Donald Trump and Hillary Clinton, frontrunners in the race to be the US presidential candidates for the Republican and Democratic parties, have secured comfortable victories in the crucial New York primary election.
Mrs Clinton, after beating Bernie Sanders, said her victory for the Democratic nomination was in sight.
Mr Trump looked set to take nearly all the 95 Republican delegates at stake.
He said his nearest rival Ted Cruz was "just about mathematically eliminated".
With more than 98% of the results in, Mr Trump is leading with just over 60% of the vote while Mrs Clinton has just under 58%.
US networks projected that Mr Trump had won in his home state barely seconds after the polls closed at 21:00 EDT (01:00 GMT).

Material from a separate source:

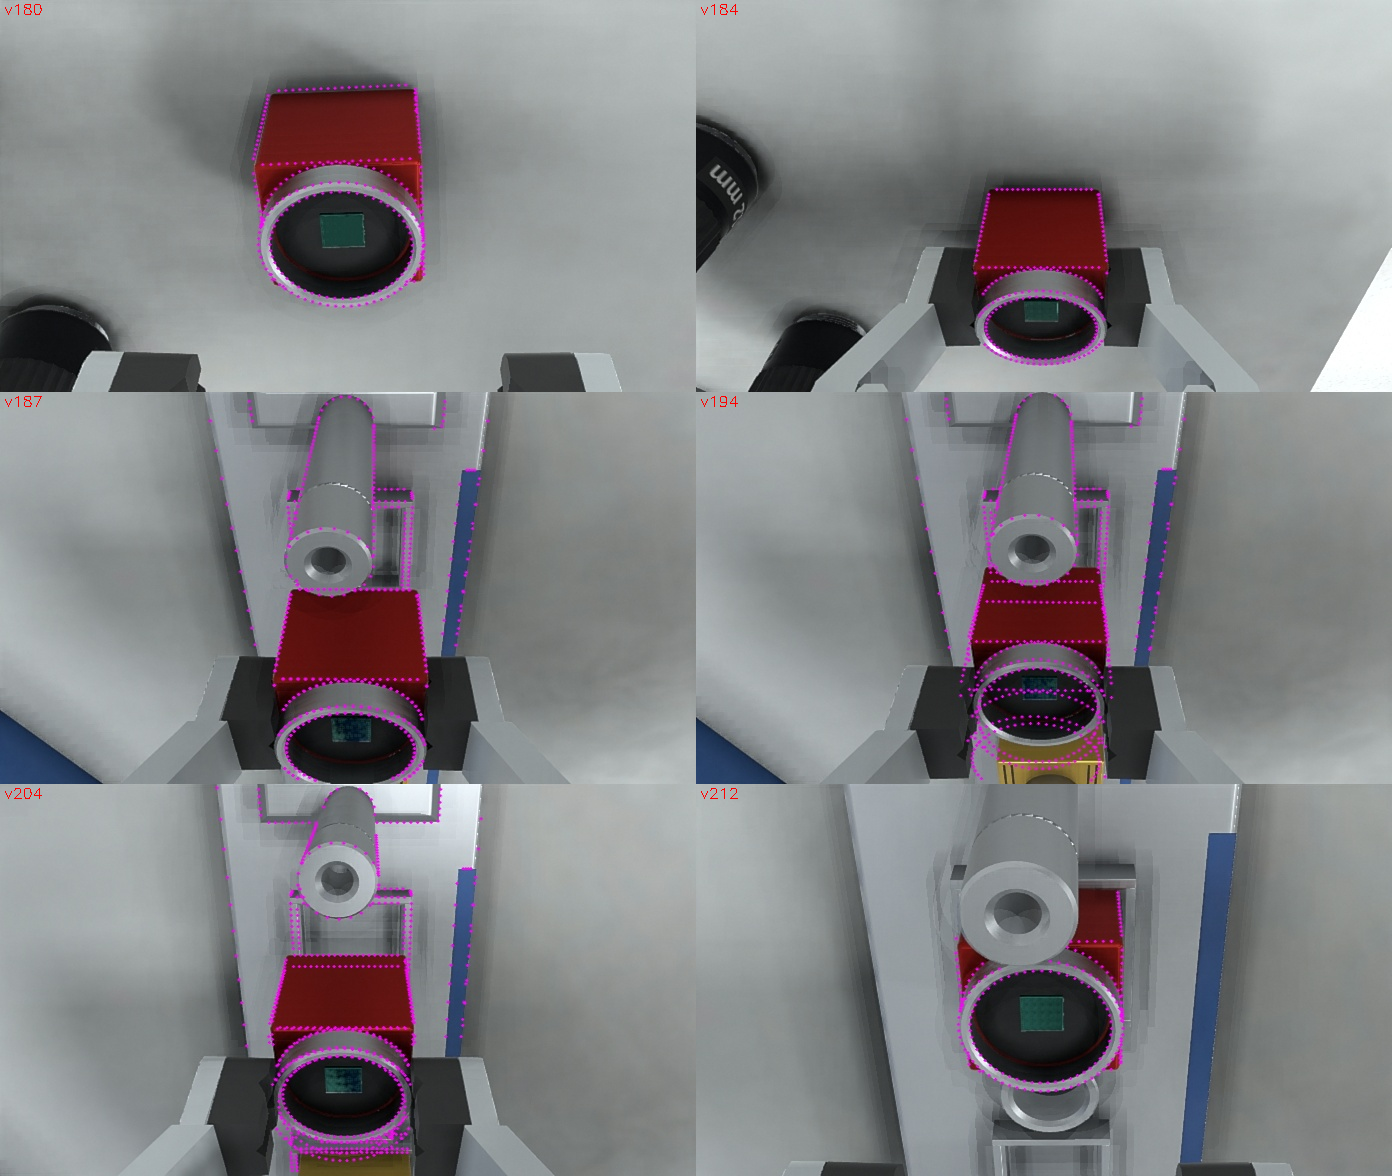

Speaking at Trump Tower in Manhattan, he said: "I have to say to the people that know me the best - the people of New York - when they give us this kind of a vote it's just incredible."
A new-look Trump has a chance - by Anthony Zurcher, BBC North America reporter
Donald Trump needed a commanding victory, and he got it. Although the results in the state's 29 congressional districts - which allocate three convention delegates apiece - have yet to be finalised, it appears likely that Mr Trump will claim the lion's share of the 95 delegates at play.
Perhaps even more importantly, however, is the new, restrained Donald Trump on the campaign trail in the past few days. Gone are the incendiary tweets bashing his opponents (and their spouses). Instead on Tuesday night the candidate gave a short speech hammering home his economic message, emphasising his delegate and vote lead, and laying the groundwork to argue that he should be the party's nominee even if he doesn't win the 1,237 delegates necessary to claim the nomination outright.
Mr Trump recently brought in several experienced political hands to manage his campaign after a turbulent few weeks. If this new demeanour is part of the change they have inspired, Mr Trump could prove to be a more formidable opponent not just at the ballot box in upcoming primaries but in the contest to win over those in the party still deeply suspicious of his candidacy.
"Tomorrow, we go back to work," Mr Trump said during his victory speech. It was a very un-Trump-like line - and something that should have his opponents very concerned.
He said he was going to get more delegates than "anyone projected even in their wildest imaginations".
Third-placed John Kasich picked up three delegates in New York.
Mrs Clinton told supporters her campaign for the nomination was "in the home stretch and victory is in sight".
"New Yorkers, you've always had my back and I've always tried to have yours," she said. "Today together we did it again and I am deeply, deeply grateful."
It had been a fierce campaign in the state, with Mrs Clinton - a former New York senator - and Mr Sanders - born in Brooklyn - using their local ties to attract voters.
The Democratic campaign has turned increasingly negative, with Mrs Clinton and Mr Sanders trading barbs about their qualifications.
But following the latest result in the race for the Democratic nomination, Mrs Clinton said there was "much more that unites us than divides us".
US media reaction
- Donald Trump's win will shift the momentum away from the anti-Trump movement and back to the brash businessman, the New York Daily News says
- In her home state, Hillary Clinton seemed relaxed for the first time in a "rocky and unpredictable Democratic race," according to the New York Times
- A series of distractions in the lead-up to the New York vote meant Bernie Sanders never came close to pulling off the upset victory he had predicted, Politico says
- Republican contender John Kasich's second-place showing in New York bolsters his argument that he - rather than Ted Cruz - would be most likely to beat Donald Trump in a contested convention, the Washington Post argues
The voting in New York was marred by widespread complaints of irregularities, including more than 125,000 people missing from New York City voter rolls. The city's chief auditing officer, Scott Stringer, ordered a review of the city's Board of Elections (BOE) over what he called "chaotic and inefficient" organisation.
Bernie Sanders, who has vowed to fight on in the nomination process, spent Tuesday in Pennsylvania before heading home to Vermont for a day off the campaign trail.
Republican hopeful Mr Cruz, whose criticism of "New York values" attracted scorn in the state, had also moved on to Pennsylvania. He dismissed the New York primary result as nothing more than "a politician winning his home state", according to the Associated Press news agency.
Pennsylvania is the most important of five states holding both Republican and Democratic primaries on 26 April, and then candidates will look to score successes in Indiana on 3 May.